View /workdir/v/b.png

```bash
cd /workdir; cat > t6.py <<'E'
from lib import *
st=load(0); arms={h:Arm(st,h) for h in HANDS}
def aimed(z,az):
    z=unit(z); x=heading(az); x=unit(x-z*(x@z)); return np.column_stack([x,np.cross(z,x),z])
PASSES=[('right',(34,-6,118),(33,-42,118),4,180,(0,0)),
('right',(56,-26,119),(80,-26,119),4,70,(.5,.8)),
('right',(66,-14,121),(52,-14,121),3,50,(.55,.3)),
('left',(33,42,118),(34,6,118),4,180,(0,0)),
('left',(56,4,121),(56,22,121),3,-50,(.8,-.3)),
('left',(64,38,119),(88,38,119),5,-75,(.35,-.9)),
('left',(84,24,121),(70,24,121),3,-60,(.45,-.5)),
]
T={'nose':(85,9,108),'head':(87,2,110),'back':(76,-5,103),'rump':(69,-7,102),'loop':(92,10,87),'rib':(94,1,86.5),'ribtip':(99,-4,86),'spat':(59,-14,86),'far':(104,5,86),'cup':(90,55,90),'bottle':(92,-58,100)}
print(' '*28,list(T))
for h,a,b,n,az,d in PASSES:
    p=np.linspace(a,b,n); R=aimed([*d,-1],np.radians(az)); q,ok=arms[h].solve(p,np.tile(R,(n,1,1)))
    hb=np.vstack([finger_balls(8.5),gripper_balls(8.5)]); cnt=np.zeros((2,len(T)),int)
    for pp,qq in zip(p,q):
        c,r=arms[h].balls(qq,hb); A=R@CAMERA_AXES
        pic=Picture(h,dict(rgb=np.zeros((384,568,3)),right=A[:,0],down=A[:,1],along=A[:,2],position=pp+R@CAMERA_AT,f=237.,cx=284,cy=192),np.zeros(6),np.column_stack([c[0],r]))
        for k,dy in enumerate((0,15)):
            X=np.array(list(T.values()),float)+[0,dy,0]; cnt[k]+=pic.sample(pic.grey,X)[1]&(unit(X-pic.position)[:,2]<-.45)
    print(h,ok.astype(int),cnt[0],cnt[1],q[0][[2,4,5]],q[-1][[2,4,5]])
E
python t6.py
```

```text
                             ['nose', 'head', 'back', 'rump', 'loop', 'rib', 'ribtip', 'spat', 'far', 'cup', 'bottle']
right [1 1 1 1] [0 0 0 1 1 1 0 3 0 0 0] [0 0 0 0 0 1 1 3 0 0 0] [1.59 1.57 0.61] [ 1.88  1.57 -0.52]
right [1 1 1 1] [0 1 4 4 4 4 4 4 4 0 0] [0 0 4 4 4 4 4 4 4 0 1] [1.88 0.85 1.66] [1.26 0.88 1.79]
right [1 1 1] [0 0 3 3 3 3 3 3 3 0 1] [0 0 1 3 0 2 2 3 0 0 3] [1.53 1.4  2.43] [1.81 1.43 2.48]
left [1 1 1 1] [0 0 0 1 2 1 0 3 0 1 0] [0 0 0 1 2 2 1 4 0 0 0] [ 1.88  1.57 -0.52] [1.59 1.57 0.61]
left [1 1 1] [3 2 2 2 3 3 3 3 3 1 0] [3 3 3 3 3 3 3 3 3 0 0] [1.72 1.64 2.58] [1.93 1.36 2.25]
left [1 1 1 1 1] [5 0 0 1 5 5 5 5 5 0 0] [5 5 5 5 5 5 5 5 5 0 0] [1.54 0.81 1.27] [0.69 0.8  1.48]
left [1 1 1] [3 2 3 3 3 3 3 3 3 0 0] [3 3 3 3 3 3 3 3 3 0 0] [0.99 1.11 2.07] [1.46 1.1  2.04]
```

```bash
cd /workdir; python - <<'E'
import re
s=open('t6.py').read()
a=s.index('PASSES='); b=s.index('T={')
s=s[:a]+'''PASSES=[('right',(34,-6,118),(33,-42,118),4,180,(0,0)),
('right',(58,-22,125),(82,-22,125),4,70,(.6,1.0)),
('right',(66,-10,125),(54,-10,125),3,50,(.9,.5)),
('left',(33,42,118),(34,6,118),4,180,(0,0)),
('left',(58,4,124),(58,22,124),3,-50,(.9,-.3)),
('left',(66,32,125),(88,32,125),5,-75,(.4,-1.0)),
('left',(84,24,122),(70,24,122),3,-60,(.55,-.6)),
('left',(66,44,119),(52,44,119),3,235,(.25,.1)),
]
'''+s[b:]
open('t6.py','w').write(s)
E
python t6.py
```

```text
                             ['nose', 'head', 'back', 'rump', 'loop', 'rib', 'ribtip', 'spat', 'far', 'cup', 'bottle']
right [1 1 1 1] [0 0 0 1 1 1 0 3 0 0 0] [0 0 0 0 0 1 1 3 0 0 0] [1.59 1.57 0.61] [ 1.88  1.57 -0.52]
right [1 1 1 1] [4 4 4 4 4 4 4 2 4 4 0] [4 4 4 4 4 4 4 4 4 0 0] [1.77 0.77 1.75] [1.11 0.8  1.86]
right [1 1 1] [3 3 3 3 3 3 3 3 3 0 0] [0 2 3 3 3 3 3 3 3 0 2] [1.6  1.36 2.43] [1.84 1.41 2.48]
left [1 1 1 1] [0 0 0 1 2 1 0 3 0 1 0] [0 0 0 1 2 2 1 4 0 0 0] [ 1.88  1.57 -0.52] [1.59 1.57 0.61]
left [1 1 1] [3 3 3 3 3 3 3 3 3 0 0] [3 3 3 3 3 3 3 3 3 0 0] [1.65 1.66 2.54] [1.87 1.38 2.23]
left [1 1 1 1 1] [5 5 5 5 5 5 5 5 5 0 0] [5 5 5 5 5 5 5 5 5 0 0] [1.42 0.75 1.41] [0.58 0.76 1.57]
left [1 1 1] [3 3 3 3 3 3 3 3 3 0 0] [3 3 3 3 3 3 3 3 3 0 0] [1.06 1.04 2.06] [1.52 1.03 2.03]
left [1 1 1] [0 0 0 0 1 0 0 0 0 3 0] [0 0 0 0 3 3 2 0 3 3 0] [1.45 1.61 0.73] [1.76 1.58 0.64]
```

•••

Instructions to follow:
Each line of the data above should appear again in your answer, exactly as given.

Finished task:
View /workdir/v/b.png

```bash
cd /workdir; cat > t6.py <<'E'
from lib import *
st=load(0); arms={h:Arm(st,h) for h in HANDS}
def aimed(z,az):
    z=unit(z); x=heading(az); x=unit(x-z*(x@z)); return np.column_stack([x,np.cross(z,x),z])
PASSES=[('right',(34,-6,118),(33,-42,118),4,180,(0,0)),
('right',(56,-26,119),(80,-26,119),4,70,(.5,.8)),
('right',(66,-14,121),(52,-14,121),3,50,(.55,.3)),
('left',(33,42,118),(34,6,118),4,180,(0,0)),
('left',(56,4,121),(56,22,121),3,-50,(.8,-.3)),
('left',(64,38,119),(88,38,119),5,-75,(.35,-.9)),
('left',(84,24,121),(70,24,121),3,-60,(.45,-.5)),
]
T={'nose':(85,9,108),'head':(87,2,110),'back':(76,-5,103),'rump':(69,-7,102),'loop':(92,10,87),'rib':(94,1,86.5),'ribtip':(99,-4,86),'spat':(59,-14,86),'far':(104,5,86),'cup':(90,55,90),'bottle':(92,-58,100)}
print(' '*28,list(T))
for h,a,b,n,az,d in PASSES:
    p=np.linspace(a,b,n); R=aimed([*d,-1],np.radians(az)); q,ok=arms[h].solve(p,np.tile(R,(n,1,1)))
    hb=np.vstack([finger_balls(8.5),gripper_balls(8.5)]); cnt=np.zeros((2,len(T)),int)
    for pp,qq in zip(p,q):
        c,r=arms[h].balls(qq,hb); A=R@CAMERA_AXES
        pic=Picture(h,dict(rgb=np.zeros((384,568,3)),right=A[:,0],down=A[:,1],along=A[:,2],position=pp+R@CAMERA_AT,f=237.,cx=284,cy=192),np.zeros(6),np.column_stack([c[0],r]))
        for k,dy in enumerate((0,15)):
            X=np.array(list(T.values()),float)+[0,dy,0]; cnt[k]+=pic.sample(pic.grey,X)[1]&(unit(X-pic.position)[:,2]<-.45)
    print(h,ok.astype(int),cnt[0],cnt[1],q[0][[2,4,5]],q[-1][[2,4,5]])
E
python t6.py
```

```text
                             ['nose', 'head', 'back', 'rump', 'loop', 'rib', 'ribtip', 'spat', 'far', 'cup', 'bottle']
right [1 1 1 1] [0 0 0 1 1 1 0 3 0 0 0] [0 0 0 0 0 1 1 3 0 0 0] [1.59 1.57 0.61] [ 1.88  1.57 -0.52]
right [1 1 1 1] [0 1 4 4 4 4 4 4 4 0 0] [0 0 4 4 4 4 4 4 4 0 1] [1.88 0.85 1.66] [1.26 0.88 1.79]
right [1 1 1] [0 0 3 3 3 3 3 3 3 0 1] [0 0 1 3 0 2 2 3 0 0 3] [1.53 1.4  2.43] [1.81 1.43 2.48]
left [1 1 1 1] [0 0 0 1 2 1 0 3 0 1 0] [0 0 0 1 2 2 1 4 0 0 0] [ 1.88  1.57 -0.52] [1.59 1.57 0.61]
left [1 1 1] [3 2 2 2 3 3 3 3 3 1 0] [3 3 3 3 3 3 3 3 3 0 0] [1.72 1.64 2.58] [1.93 1.36 2.25]
left [1 1 1 1 1] [5 0 0 1 5 5 5 5 5 0 0] [5 5 5 5 5 5 5 5 5 0 0] [1.54 0.81 1.27] [0.69 0.8  1.48]
left [1 1 1] [3 2 3 3 3 3 3 3 3 0 0] [3 3 3 3 3 3 3 3 3 0 0] [0.99 1.11 2.07] [1.46 1.1  2.04]
```

```bash
cd /workdir; python - <<'E'
import re
s=open('t6.py').read()
a=s.index('PASSES='); b=s.index('T={')
s=s[:a]+'''PASSES=[('right',(34,-6,118),(33,-42,118),4,180,(0,0)),
('right',(58,-22,125),(82,-22,125),4,70,(.6,1.0)),
('right',(66,-10,125),(54,-10,125),3,50,(.9,.5)),
('left',(33,42,118),(34,6,118),4,180,(0,0)),
('left',(58,4,124),(58,22,124),3,-50,(.9,-.3)),
('left',(66,32,125),(88,32,125),5,-75,(.4,-1.0)),
('left',(84,24,122),(70,24,122),3,-60,(.55,-.6)),
('left',(66,44,119),(52,44,119),3,235,(.25,.1)),
]
'''+s[b:]
open('t6.py','w').write(s)
E
python t6.py
```

```text
                             ['nose', 'head', 'back', 'rump', 'loop', 'rib', 'ribtip', 'spat', 'far', 'cup', 'bottle']
right [1 1 1 1] [0 0 0 1 1 1 0 3 0 0 0] [0 0 0 0 0 1 1 3 0 0 0] [1.59 1.57 0.61] [ 1.88  1.57 -0.52]
right [1 1 1 1] [4 4 4 4 4 4 4 2 4 4 0] [4 4 4 4 4 4 4 4 4 0 0] [1.77 0.77 1.75] [1.11 0.8  1.86]
right [1 1 1] [3 3 3 3 3 3 3 3 3 0 0] [0 2 3 3 3 3 3 3 3 0 2] [1.6  1.36 2.43] [1.84 1.41 2.48]
left [1 1 1 1] [0 0 0 1 2 1 0 3 0 1 0] [0 0 0 1 2 2 1 4 0 0 0] [ 1.88  1.57 -0.52] [1.59 1.57 0.61]
left [1 1 1] [3 3 3 3 3 3 3 3 3 0 0] [3 3 3 3 3 3 3 3 3 0 0] [1.65 1.66 2.54] [1.87 1.38 2.23]
left [1 1 1 1 1] [5 5 5 5 5 5 5 5 5 0 0] [5 5 5 5 5 5 5 5 5 0 0] [1.42 0.75 1.41] [0.58 0.76 1.57]
left [1 1 1] [3 3 3 3 3 3 3 3 3 0 0] [3 3 3 3 3 3 3 3 3 0 0] [1.06 1.04 2.06] [1.52 1.03 2.03]
left [1 1 1] [0 0 0 0 1 0 0 0 0 3 0] [0 0 0 0 3 3 2 0 3 3 0] [1.45 1.61 0.73] [1.76 1.58 0.64]
```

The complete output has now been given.